When you consider the term ‘health and safety’ in the context of the construction industry, the most common issues that spring to mind are the obvious hazards – falling from height, manual handling, dangerous machinery, perhaps the movement of vehicles.

The word ‘health’ is generally ignored, overlooked, or considered an afterthought.

Yet the risks to health in construction are just as great – and arguably more far-reaching – as those pertaining to safety.

Stress now ranks as the biggest cause of new or longstanding cases of work-related illness, accounting for 51% of reported ill health in 2021/22,[1] approaching one million people in the UK.

So why is health so difficult to manage in an organisation?

Perhaps, suggests Ian Cooke of NEBOSH, it’s down to perception. If you see someone working at height on the top of a building, the consequences of something going wrong are extremely visceral – if they don’t take precautionary measures and work ‘safely’, they will fall and hurt themselves – rapidly. It’s imaginable, it’s distressing, it’s very clear how it can be avoided.

However, when someone works in a noisy environment, or is exposed to dust, or a substance that only causes damage over time, the risks aren’t as real. They’re hidden, and the consequences are slow. It’s therefore easy to overlook working practices that are ‘unhealthy’ or cause ‘slow ill health’. These hidden hazards get overlooked when a job just needs to get done and where the consequences of failures don’t get splashed all over the newspapers.

This is where occupational health (OH) needs to come in.

Says Libby Moore, occupational health nurse specialist, there is a strong business case for occupational health services:

  • First and foremost, it’s there to protect employee health. Organisations have a moral, financial and legal responsibility to look after their employees.
  • Occupational health can help with workforce productivity. According to recent research, presenteeism from mental ill health alone costs the UK economy £15.1bn per year,[2] almost twice the business cost of actual absenteeism.
  • Healthy workers improve business performance – both in terms of its bottom line and its reputation.

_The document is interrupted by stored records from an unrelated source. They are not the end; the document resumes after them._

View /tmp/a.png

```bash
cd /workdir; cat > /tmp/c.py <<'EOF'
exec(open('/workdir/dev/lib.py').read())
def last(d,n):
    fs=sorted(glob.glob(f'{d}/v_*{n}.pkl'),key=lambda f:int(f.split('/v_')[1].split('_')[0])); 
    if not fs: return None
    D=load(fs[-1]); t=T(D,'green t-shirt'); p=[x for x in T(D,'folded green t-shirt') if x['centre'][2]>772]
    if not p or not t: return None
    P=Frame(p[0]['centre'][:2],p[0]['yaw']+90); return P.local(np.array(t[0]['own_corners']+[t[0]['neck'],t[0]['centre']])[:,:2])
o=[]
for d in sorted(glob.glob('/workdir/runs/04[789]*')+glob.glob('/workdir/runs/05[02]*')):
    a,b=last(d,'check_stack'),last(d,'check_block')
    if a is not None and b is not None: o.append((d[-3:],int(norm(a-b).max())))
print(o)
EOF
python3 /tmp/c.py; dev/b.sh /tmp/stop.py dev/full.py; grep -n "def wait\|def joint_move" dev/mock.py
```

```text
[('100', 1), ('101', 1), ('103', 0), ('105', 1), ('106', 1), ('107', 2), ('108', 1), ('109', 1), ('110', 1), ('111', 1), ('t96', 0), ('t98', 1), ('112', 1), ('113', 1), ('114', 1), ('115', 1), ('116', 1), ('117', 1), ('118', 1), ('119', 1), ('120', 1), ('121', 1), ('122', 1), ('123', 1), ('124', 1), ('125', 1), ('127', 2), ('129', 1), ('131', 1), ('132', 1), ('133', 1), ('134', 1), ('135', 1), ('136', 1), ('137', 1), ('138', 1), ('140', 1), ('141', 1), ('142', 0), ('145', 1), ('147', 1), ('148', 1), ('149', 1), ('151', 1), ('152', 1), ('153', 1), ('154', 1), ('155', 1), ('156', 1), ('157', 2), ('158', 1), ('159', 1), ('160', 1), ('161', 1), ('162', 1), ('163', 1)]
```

In short, health is everyone’s business – in the same way as safety. With that in mind, there has been a call for increased collaboration between health and safety and occupational health organisations and bodies to work collaboratively, to bring the two interrelated disciplines together on the same footing.

In 2021, the Society of Occupational Medicine (SOM) established a special industry group for construction and its allied professions in order to raise the profile of health and governance within the UK construction industry, to deliver a consistent approach and be a collective point for best practice.

A multidisciplinary team worked together to create guidance on construction worker health assessment, including occupational health physicians and OH nurses with experience in policy and construction, alongside input from occupational hygienists and health and safety professionals. You can access the guidance online; Construction Worker Health Assessment Guidance.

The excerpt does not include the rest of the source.